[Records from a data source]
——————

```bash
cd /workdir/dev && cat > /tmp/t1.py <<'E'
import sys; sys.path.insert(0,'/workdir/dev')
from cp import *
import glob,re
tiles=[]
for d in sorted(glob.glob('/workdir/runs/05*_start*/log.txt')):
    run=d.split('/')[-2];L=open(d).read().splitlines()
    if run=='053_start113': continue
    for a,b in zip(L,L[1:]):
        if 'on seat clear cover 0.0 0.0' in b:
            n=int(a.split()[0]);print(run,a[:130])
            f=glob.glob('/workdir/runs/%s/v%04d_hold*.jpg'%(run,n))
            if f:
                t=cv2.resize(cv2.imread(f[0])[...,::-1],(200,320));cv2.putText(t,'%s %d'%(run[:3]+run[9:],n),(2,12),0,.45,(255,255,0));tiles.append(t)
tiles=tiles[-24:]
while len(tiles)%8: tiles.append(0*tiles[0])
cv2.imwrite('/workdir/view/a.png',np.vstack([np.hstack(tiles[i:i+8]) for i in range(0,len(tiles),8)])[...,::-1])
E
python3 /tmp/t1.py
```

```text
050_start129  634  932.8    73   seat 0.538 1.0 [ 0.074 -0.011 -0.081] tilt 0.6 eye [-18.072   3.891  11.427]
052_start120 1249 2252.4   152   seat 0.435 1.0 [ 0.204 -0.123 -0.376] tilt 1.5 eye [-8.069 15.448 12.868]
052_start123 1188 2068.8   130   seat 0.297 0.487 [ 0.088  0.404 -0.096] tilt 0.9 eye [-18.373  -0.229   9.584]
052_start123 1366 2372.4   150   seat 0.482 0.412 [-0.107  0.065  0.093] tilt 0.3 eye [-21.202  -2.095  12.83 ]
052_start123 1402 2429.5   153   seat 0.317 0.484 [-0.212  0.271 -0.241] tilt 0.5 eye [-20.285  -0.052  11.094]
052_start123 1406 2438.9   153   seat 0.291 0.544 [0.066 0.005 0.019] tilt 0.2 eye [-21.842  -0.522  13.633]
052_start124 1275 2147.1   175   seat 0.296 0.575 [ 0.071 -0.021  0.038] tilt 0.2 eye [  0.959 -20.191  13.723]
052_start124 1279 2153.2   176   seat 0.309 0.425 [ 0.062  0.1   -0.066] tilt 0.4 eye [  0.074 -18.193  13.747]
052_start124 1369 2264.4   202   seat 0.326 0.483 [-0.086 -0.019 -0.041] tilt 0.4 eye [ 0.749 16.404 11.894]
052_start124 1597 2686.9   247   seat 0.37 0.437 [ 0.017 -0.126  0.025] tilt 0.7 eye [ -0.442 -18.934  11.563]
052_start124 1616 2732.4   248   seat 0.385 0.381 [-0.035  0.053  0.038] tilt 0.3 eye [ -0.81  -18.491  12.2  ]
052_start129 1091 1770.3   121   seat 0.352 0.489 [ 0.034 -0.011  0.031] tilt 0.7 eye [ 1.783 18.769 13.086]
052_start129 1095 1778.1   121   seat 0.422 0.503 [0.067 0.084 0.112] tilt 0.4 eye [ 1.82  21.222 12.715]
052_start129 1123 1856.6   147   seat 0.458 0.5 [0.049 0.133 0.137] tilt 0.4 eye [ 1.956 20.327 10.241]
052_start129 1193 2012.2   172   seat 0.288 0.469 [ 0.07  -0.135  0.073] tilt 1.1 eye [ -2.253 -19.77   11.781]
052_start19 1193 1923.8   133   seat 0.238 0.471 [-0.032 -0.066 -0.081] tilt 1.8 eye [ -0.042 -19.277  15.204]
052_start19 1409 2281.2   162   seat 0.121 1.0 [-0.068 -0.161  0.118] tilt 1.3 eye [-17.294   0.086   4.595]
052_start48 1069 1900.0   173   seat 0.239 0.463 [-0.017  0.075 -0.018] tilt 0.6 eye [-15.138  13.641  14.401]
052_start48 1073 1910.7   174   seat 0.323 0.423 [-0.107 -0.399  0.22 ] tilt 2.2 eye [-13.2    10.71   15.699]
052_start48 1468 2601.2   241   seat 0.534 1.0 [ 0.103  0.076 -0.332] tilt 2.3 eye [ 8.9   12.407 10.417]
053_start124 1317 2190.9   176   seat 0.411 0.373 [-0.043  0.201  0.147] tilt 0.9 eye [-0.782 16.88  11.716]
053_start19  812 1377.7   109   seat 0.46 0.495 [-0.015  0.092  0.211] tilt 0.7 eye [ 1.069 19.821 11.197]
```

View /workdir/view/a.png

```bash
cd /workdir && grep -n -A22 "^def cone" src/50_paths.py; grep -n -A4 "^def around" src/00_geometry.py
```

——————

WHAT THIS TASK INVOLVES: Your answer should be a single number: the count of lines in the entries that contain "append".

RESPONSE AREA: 2